Они лежат на огромной кровати в этой бесконечной квартире, смотря то друг на друга, то в потолок, то в окно, но Андрея даже сейчас — когда спустя пару часов подряд становится невозможно спокойно — не отпускает мысль о прошлом. Прошлого в принципе нет, как говорит Слава, и будущего тоже — есть только настоящее. Андрей думает об этом, когда в очередной раз ощущает на себе острый взгляд и ловит несколько ласковых, размазанных и слюнявых поцелуев на коже. Его покровитель, всё-таки, даже в самые сложные моменты ощущается одинаково спокойным и любящим, почти опекающим. Это так правильно и так странно, что Андрею очень сильно хочется забыться в этом близком и далёком — ментально далёком — настоящем и больше не бояться ни Миши Мороза, ни звонка Ирмы, ни усталого взгляда собственного сына, который точно никогда не захочет быть похожим на отца. – У тебя есть хорошая молитва для сна? – спрашивает он внезапно, когда Слава укладывает голову Рубанова себе на грудь. – Я что-то перенервничал дохуя. Его покровителю явно хочется что-то сказать, но он вместо этого только мнёт собственные губы и почти влюблённо кивает. Это не твоё, Андрей — но пожалеть его всё равно до одури хочется. – Короткая и понятная? – Рубанов мычит в ответ. – В руце Твои, Господи Исусе Христе Боже мой, предаю дух мой. Ты же мя прости, ты мя помилуй и живот вечный даруй ми. – Её нужно просто прочитать, и будешь хорошо спать? Слава улыбается губами широко и подтягивает Андрея к себе за шею, желая от происходящего только по-доброму рассмеяться. – Просто засыпай, подремать необходимо. Я разбужу, когда поедем в город. Рубанов, почти оживая, вытягивается на постели и поджимает ноги.

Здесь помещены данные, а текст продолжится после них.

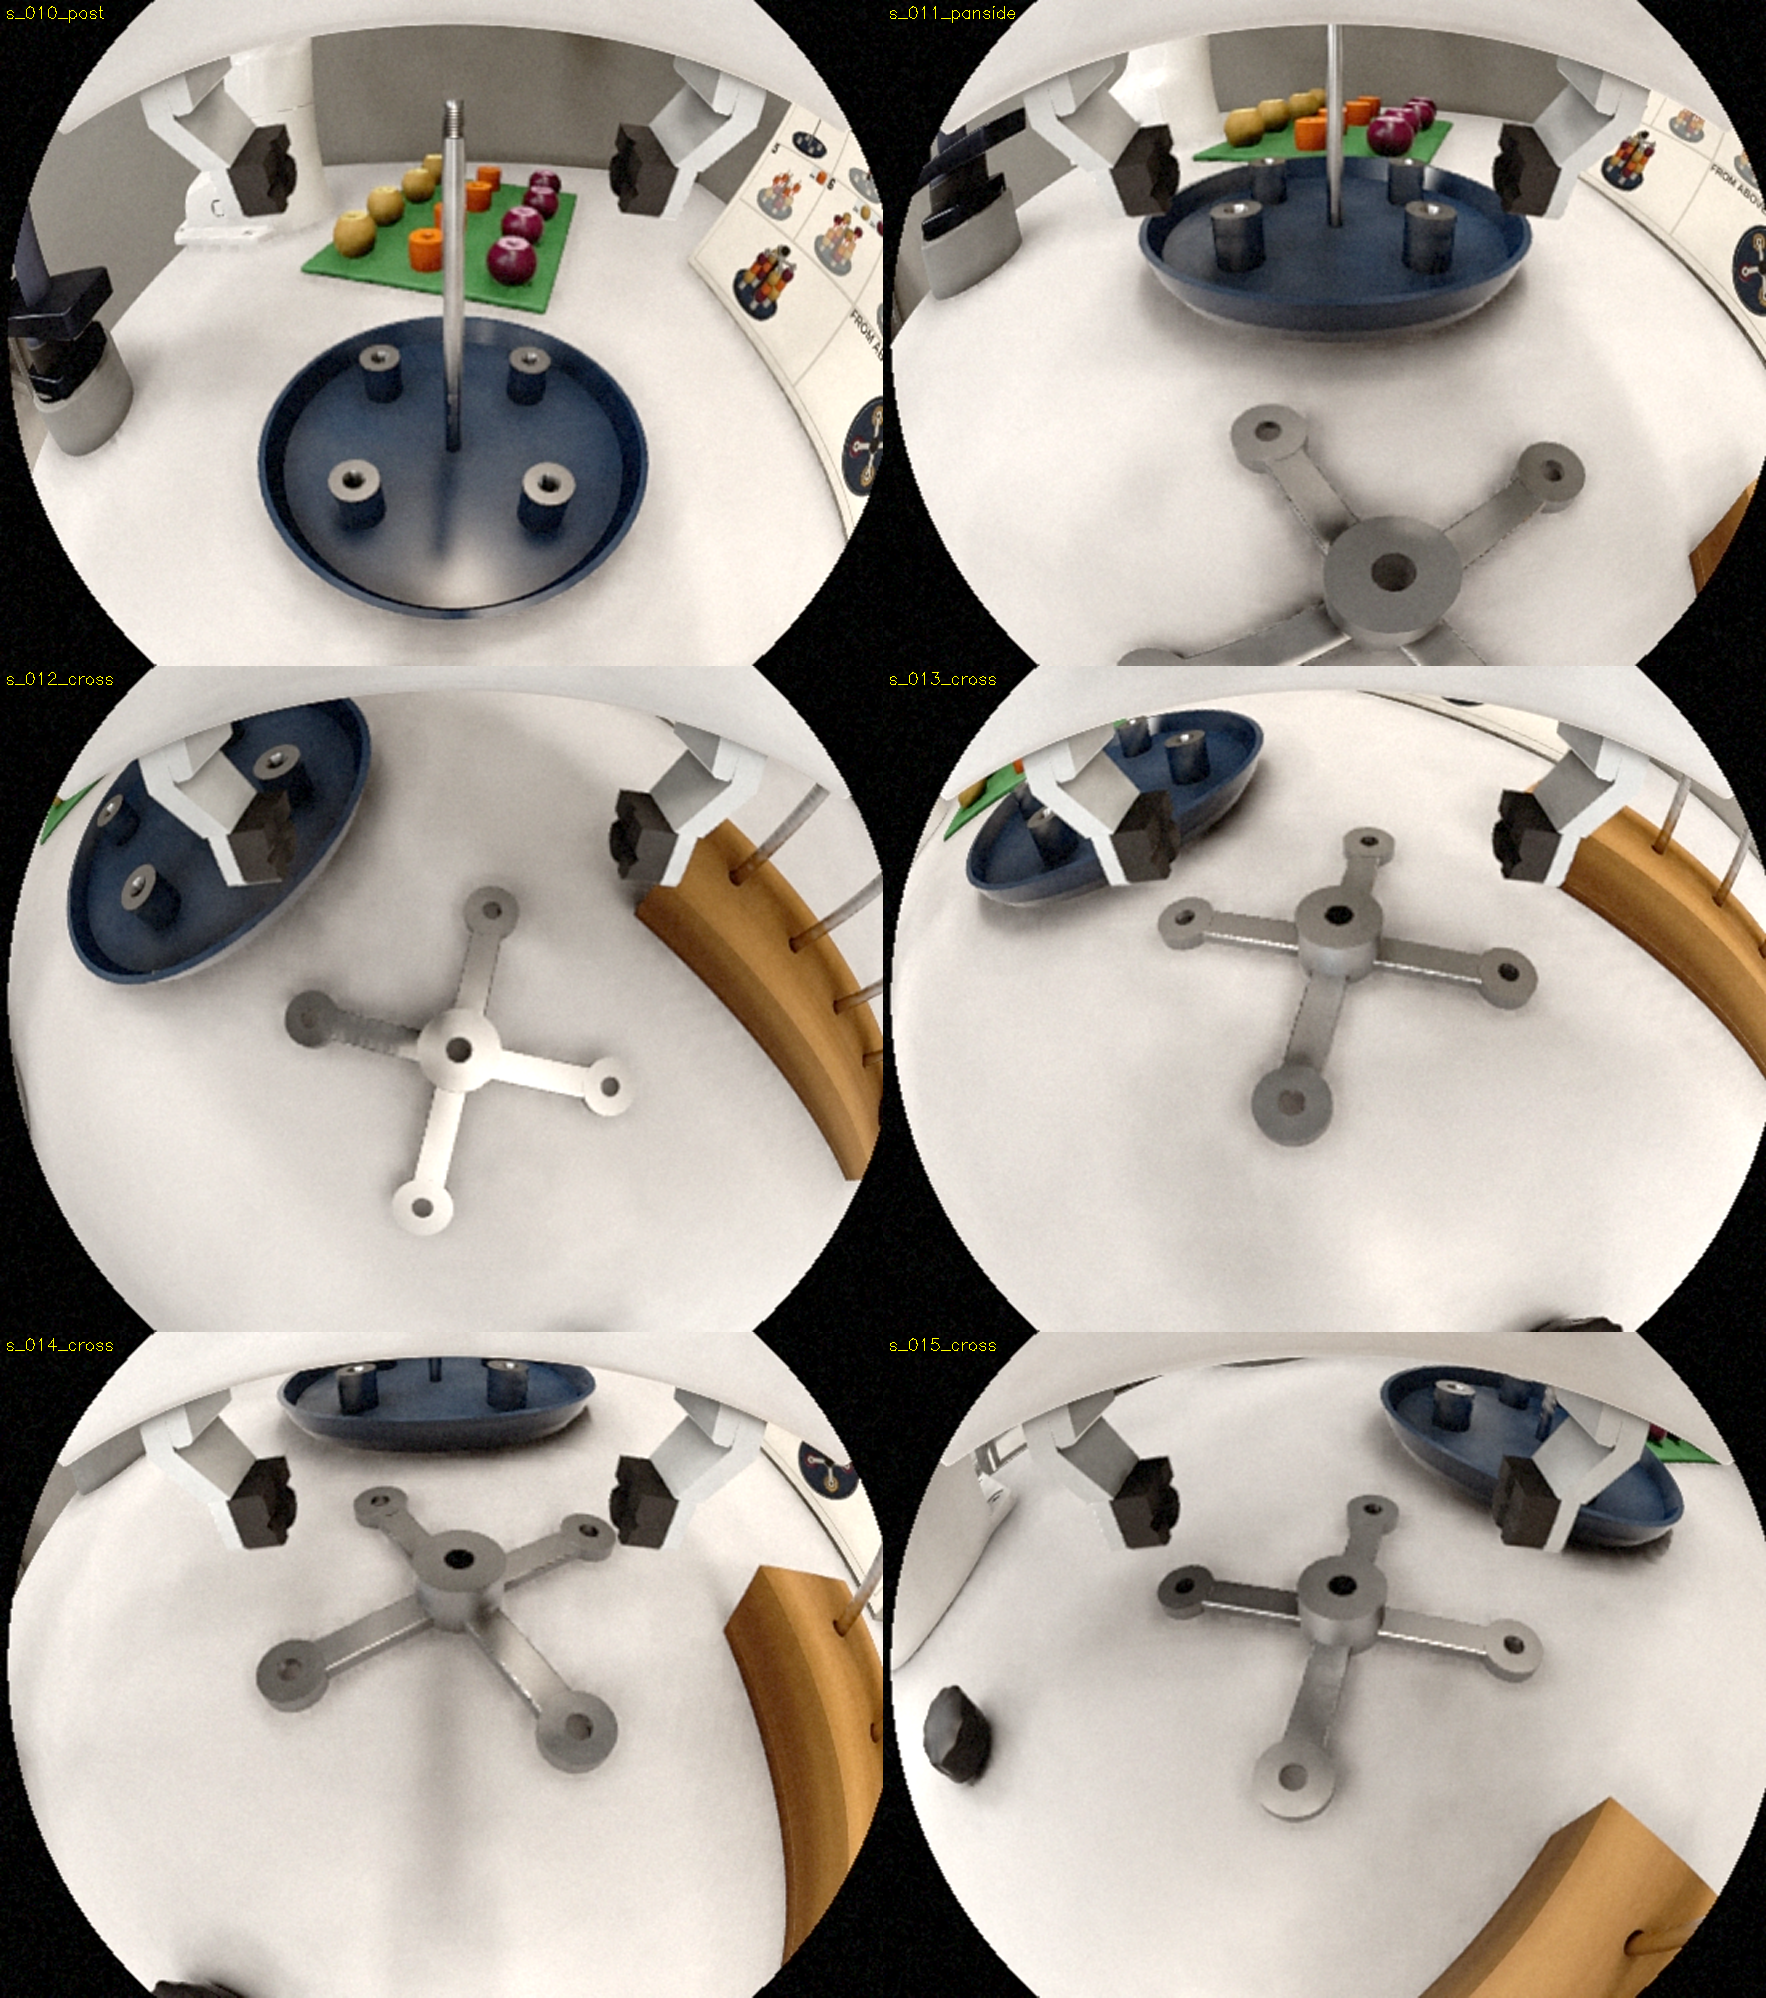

Его лицо выглядит сейчас одинаково смущённым и неловким, одинаково непонимающим и тревожным. – В город? – он звучит сейчас исключительно жалобно. – Ты опять, Слав?... – опять хочешь кого-нибудь пристрелить. – Что там на этот раз? Покровитель мягко смеётся. – Ты мороженое вчера просил. Искать поедем, фисташку, твоё любимое. Слава улыбается ему неверяще и кивает несколько раз, тут же пригреваясь заново. Мороженое, не «опять», а лишь очередные прихоти-глупости. Не опять, не опять, не опять. Никогда не снова.